I tell myself and other moms all the time that “no” is a complete sentence, and that you have every right to reclaim your time, to close the office door and say “mom is working right now.” It doesn’t make you a bad mother to ask for help or to pay for it. Plus, we should all be paying it forward—if you know a writer who could use a few hours to work, offer to take her kids for the afternoon, if you’re the lucky one with time to spare.
What are you struggling with, as a parent and as a writer, right now?
I am struggling with my daughters becoming independent and needing me less than they used to. When they were little and they needed me all the time, I would dream of the days when I’d be able to just spend an afternoon in bed with a book or when I could take a 90-minute yoga class and not feel guilty about it. Now I have my life back and lots of free time, and I just want them to need me again.
What books inspire you, and what are you reading right now?
I love anything by Anne Tyler, Susan Isaacs, Peter Straub, Stephen King, Nicholas Christopher, KJ Charles, Kate Atkinson, and more authors than I can think of right now.

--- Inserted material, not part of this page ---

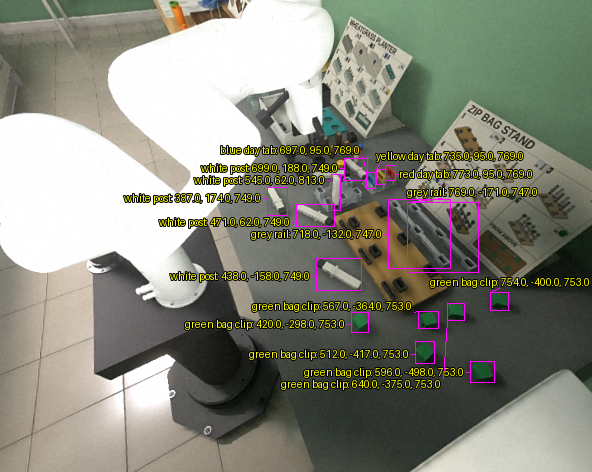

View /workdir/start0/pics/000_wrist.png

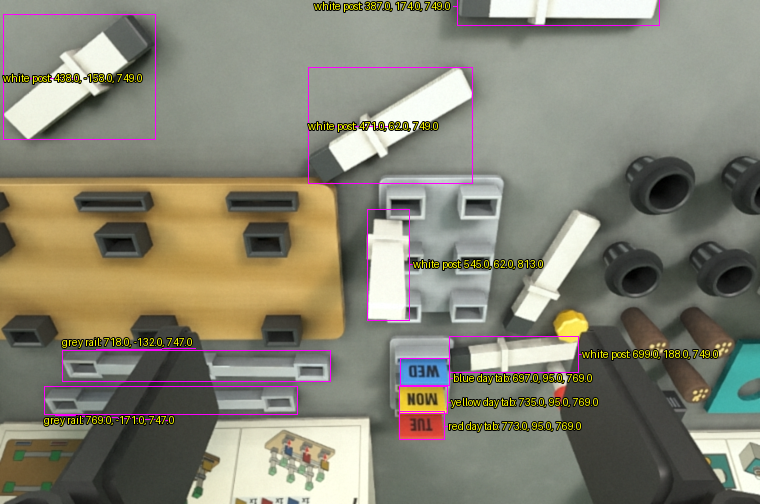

Right now I am reading Linda Holmes’ debut Evvie Drake Starts Over, and recommending Red Clocks by Leni Zumas, a dystopian take on a world where abortion is illegal.
What advice would you give to a writer trying to juggle parenthood and writing?
Be fierce about protecting your time. Try to let go of the guilt. All kids (well, almost all kids) grow up fine and happy, even if Mom had to close the office door and get some work done. Outsource as much as you can, offer to trade off childcare with a friend if you’re really in a pinch. Don’t give yourself excuses: Toni Morrison wrote The Bluest Eye as a single mother with a full-time job, working on the subway during her commute. If she can do it, you can, too.
What’s next on the horizon for you? After Mrs. Everything, I’m looking forward to writing something a little more light—a mystery set on Cape Cod, and in the world of social-media fashion influencers.